Como muchas veces no sabemos muy
bien quiénes somos, o simplemente queremos cambiar de personalidad, leer se convierte en el ejercicio más sencillo de ser
otro. Los lectores somos ventrílocuos
que adoptamos la máscara de voz (ficticia) que mejor se ajusta a nuestra cara. ¿No
hemos sido, por unos instantes, incluso días, Gregor Samsa, la sombra de Don
Quijote o Anna Karenina?
Cuando leemos nos transportamos
lejos de nosotros y en el tránsito sufrimos una transformación lenta pero
innegable.
Pero hay un pacto tácito entre el
lector y su nuevo huésped. Un reconocimiento que abre este flujo osmótico. Nadie
lee sobre marcianos si no está dispuesto a creer en ellos durante un rato.
Cărtărescu decía hace poco en una entrevista que todos los escritores escriben
para gente parecida a ellos. Y digo yo, que a su vez, todos los lectores buscan
autores que se les parezcan un poco.
Con César Aira me pasa ese milagro de mimesis
mental. César Aira construye lo extraño desde lo natural, se distancia de lo
metafórico y realiza un ejercicio de imaginación desbocada y muy inteligente
que configura un universo disparatado pero sospechosamente parecido al nuestro.
Su literatura, como si fuera un virus, engaña a nuestro cerebro, le hace creer
que está compuesta por sus mismas células y se adhiere a él para no soltarse.

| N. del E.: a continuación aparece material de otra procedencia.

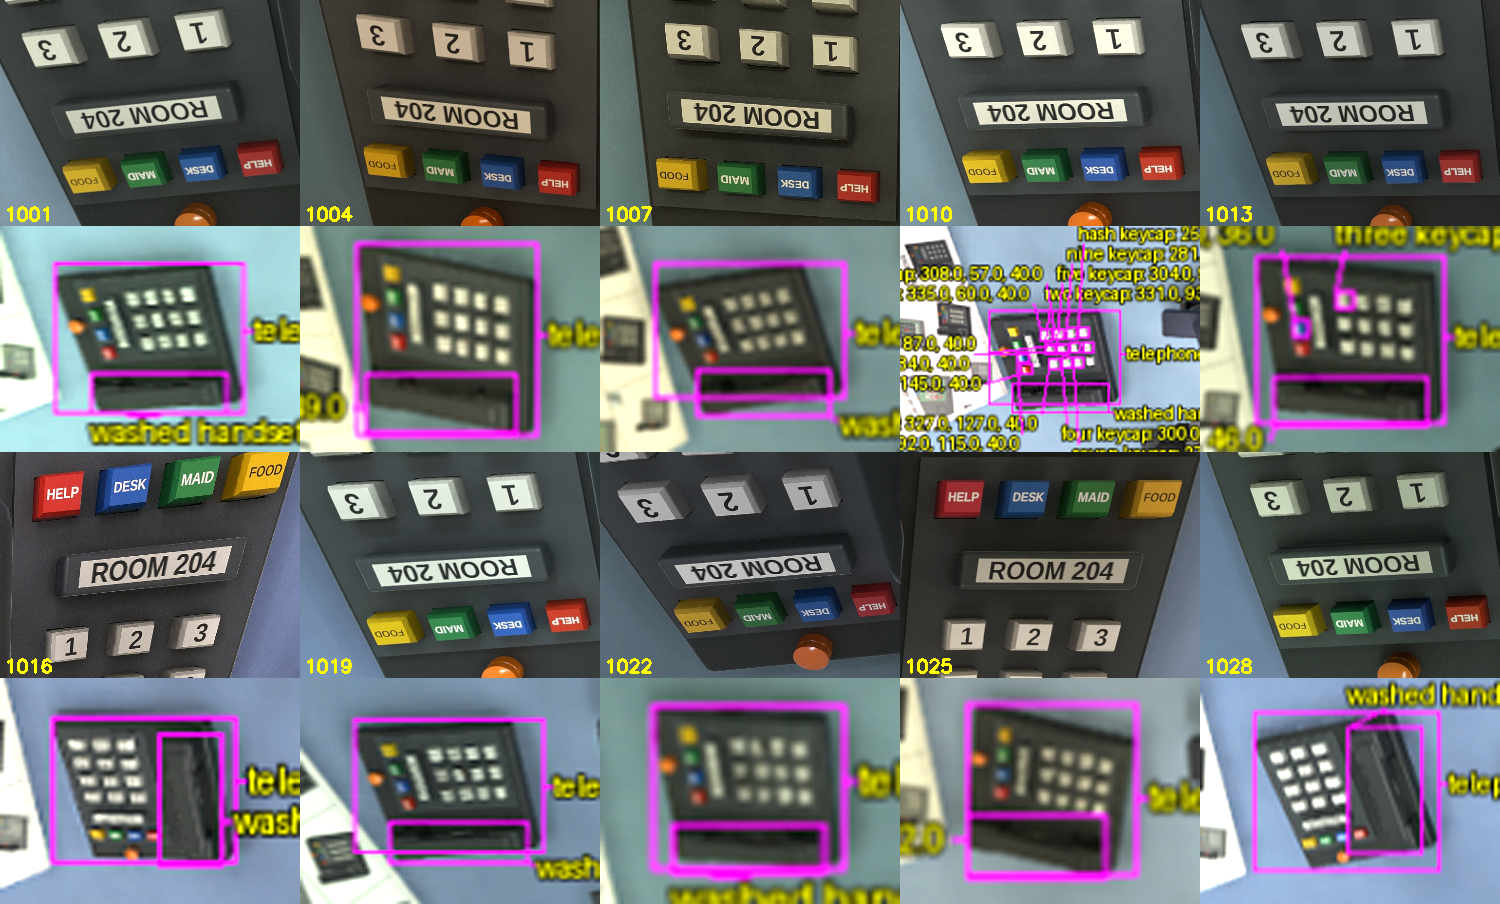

Aira es adictivo. Sus textos
–dispersos, breves, ácidos, extravagantes – forman una especie de hipertexto
total al que queremos acceder. Están hilados por una imaginación gigante e
hiperbólica. Y esa omnipotencia creativa que demuestra en sus novelitas es
pegajosa. Uno, mientras lo lee, quiere ser Aira, pensar como Aira, estar en el
cerebro musical de Aira. Pero se quiere ser Aira más allá de Aira. Los que
leemos a Aira elaboramos un territorio ficcional que encierra la imaginación de
Aira y nos quedamos a vivir en él simulando que somos parte del decorado.